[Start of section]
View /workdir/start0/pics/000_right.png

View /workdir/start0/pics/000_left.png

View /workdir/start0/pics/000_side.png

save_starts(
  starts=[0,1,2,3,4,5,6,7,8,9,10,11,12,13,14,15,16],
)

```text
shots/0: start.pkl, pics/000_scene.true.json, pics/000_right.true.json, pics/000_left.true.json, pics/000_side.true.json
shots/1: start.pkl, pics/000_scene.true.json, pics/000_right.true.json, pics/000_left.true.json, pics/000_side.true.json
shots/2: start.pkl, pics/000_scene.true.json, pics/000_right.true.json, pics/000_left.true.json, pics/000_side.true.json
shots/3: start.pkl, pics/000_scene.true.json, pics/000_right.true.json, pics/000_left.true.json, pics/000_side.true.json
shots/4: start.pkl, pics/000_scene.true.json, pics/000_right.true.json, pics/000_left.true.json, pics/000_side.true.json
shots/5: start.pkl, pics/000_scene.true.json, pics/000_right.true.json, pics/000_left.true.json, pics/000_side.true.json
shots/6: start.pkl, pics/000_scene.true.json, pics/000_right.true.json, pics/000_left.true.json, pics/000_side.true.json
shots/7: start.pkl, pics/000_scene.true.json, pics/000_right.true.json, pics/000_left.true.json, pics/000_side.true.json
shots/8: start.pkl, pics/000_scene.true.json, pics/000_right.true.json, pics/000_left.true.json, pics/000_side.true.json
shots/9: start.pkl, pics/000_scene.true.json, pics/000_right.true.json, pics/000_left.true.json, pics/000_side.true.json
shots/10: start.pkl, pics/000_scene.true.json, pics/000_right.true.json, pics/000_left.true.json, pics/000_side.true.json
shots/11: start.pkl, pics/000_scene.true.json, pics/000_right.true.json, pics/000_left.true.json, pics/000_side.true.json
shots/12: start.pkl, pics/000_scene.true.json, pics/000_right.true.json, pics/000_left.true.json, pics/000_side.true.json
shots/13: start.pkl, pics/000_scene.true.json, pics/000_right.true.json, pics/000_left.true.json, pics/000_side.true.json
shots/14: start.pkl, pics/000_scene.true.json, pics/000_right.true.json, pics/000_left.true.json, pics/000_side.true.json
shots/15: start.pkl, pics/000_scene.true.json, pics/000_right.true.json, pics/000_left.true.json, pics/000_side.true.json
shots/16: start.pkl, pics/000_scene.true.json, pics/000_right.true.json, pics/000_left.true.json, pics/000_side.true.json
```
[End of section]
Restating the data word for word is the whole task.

View /workdir/start0/pics/000_right.png

View /workdir/start0/pics/000_left.png

View /workdir/start0/pics/000_side.png

save_starts(
  starts=[0,1,2,3,4,5,6,7,8,9,10,11,12,13,14,15,16],
)

```text
shots/0: start.pkl, pics/000_scene.true.json, pics/000_right.true.json, pics/000_left.true.json, pics/000_side.true.json
shots/1: start.pkl, pics/000_scene.true.json, pics/000_right.true.json, pics/000_left.true.json, pics/000_side.true.json
shots/2: start.pkl, pics/000_scene.true.json, pics/000_right.true.json, pics/000_left.true.json, pics/000_side.true.json
shots/3: start.pkl, pics/000_scene.true.json, pics/000_right.true.json, pics/000_left.true.json, pics/000_side.true.json
shots/4: start.pkl, pics/000_scene.true.json, pics/000_right.true.json, pics/000_left.true.json, pics/000_side.true.json
shots/5: start.pkl, pics/000_scene.true.json, pics/000_right.true.json, pics/000_left.true.json, pics/000_side.true.json
shots/6: start.pkl, pics/000_scene.true.json, pics/000_right.true.json, pics/000_left.true.json, pics/000_side.true.json
shots/7: start.pkl, pics/000_scene.true.json, pics/000_right.true.json, pics/000_left.true.json, pics/000_side.true.json
shots/8: start.pkl, pics/000_scene.true.json, pics/000_right.true.json, pics/000_left.true.json, pics/000_side.true.json
shots/9: start.pkl, pics/000_scene.true.json, pics/000_right.true.json, pics/000_left.true.json, pics/000_side.true.json
shots/10: start.pkl, pics/000_scene.true.json, pics/000_right.true.json, pics/000_left.true.json, pics/000_side.true.json
shots/11: start.pkl, pics/000_scene.true.json, pics/000_right.true.json, pics/000_left.true.json, pics/000_side.true.json
shots/12: start.pkl, pics/000_scene.true.json, pics/000_right.true.json, pics/000_left.true.json, pics/000_side.true.json
shots/13: start.pkl, pics/000_scene.true.json, pics/000_right.true.json, pics/000_left.true.json, pics/000_side.true.json
shots/14: start.pkl, pics/000_scene.true.json, pics/000_right.true.json, pics/000_left.true.json, pics/000_side.true.json
shots/15: start.pkl, pics/000_scene.true.json, pics/000_right.true.json, pics/000_left.true.json, pics/000_side.true.json
shots/16: start.pkl, pics/000_scene.true.json, pics/000_right.true.json, pics/000_left.true.json, pics/000_side.true.json
```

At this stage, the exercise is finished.